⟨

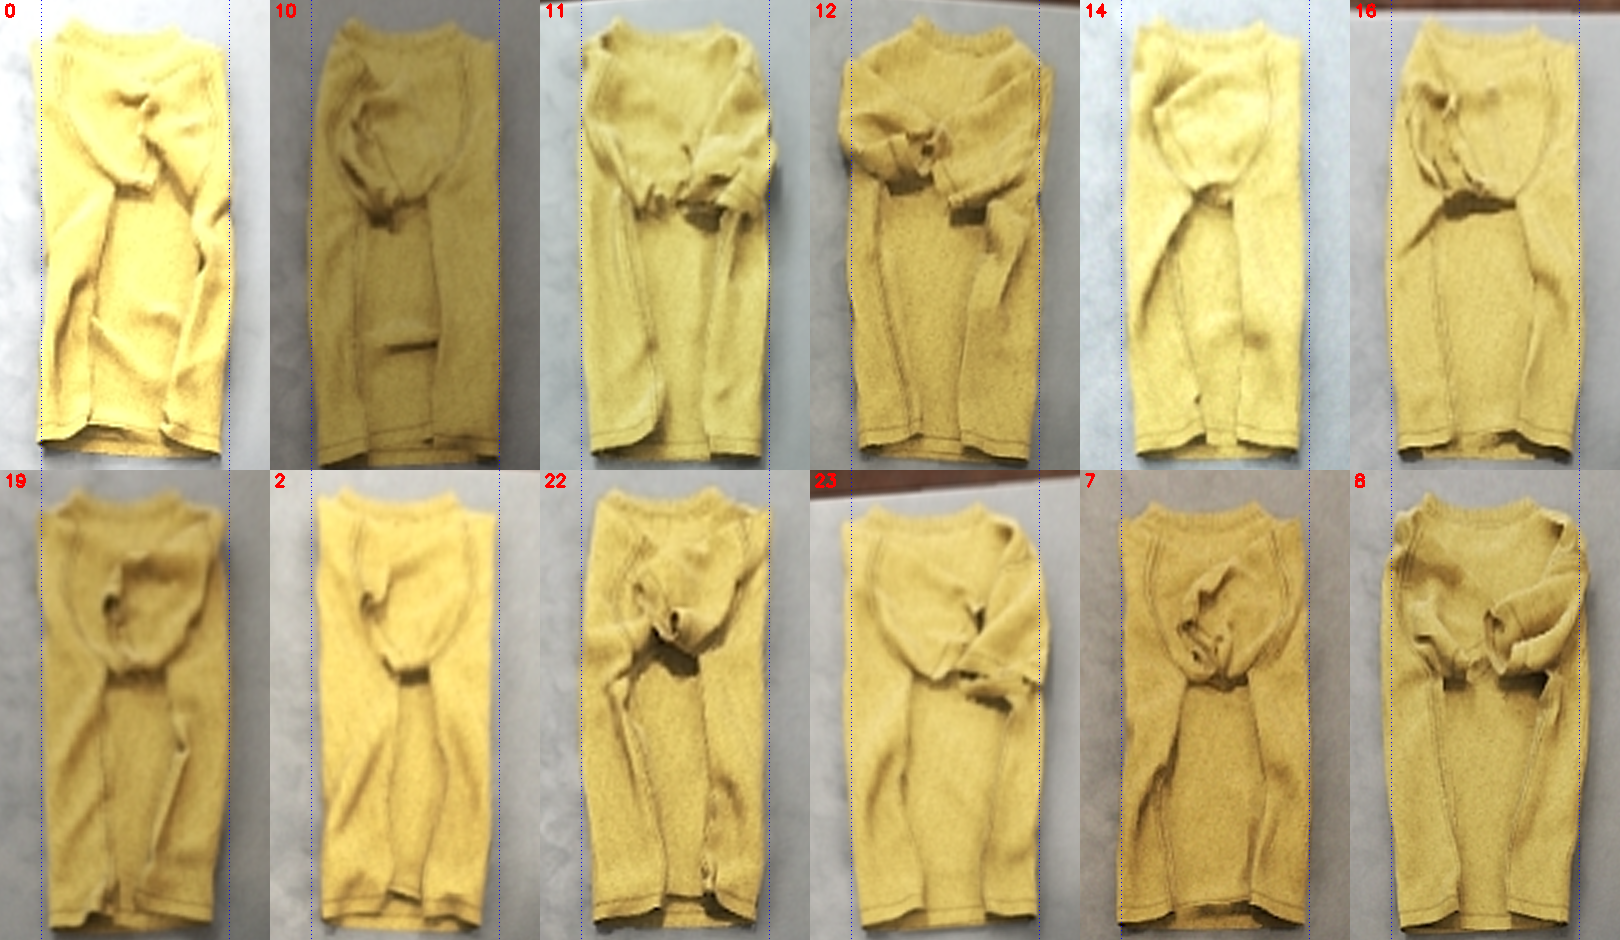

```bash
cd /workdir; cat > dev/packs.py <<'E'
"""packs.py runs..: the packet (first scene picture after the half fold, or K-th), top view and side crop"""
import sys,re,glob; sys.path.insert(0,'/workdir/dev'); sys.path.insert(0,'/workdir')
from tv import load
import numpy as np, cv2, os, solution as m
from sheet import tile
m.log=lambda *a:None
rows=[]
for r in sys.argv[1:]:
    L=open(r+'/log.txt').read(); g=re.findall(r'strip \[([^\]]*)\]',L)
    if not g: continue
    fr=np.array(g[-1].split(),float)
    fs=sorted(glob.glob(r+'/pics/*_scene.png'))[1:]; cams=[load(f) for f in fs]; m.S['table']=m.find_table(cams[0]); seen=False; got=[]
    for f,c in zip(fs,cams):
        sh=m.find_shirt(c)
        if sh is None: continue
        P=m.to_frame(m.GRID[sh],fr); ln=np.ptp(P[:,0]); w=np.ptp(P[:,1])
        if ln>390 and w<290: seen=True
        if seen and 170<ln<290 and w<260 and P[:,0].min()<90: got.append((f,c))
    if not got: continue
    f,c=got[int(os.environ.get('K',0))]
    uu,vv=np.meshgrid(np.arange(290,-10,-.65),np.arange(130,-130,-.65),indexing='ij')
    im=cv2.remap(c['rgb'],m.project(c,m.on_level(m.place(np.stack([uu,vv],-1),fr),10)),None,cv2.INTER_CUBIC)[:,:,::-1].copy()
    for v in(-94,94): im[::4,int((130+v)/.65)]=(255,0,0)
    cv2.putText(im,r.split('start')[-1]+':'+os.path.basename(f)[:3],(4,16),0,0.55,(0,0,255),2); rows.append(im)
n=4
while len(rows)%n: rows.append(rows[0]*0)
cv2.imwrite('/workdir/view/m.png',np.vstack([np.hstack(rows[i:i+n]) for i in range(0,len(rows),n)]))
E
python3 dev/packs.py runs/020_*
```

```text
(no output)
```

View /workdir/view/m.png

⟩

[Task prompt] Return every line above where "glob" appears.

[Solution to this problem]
import sys,re,glob; sys.path.insert(0,'/workdir/dev'); sys.path.insert(0,'/workdir')
    fs=sorted(glob.glob(r+'/pics/*_scene.png'))[1:]; cams=[load(f) for f in fs]; m.S['table']=m.find_table(cams[0]); seen=False; got=[]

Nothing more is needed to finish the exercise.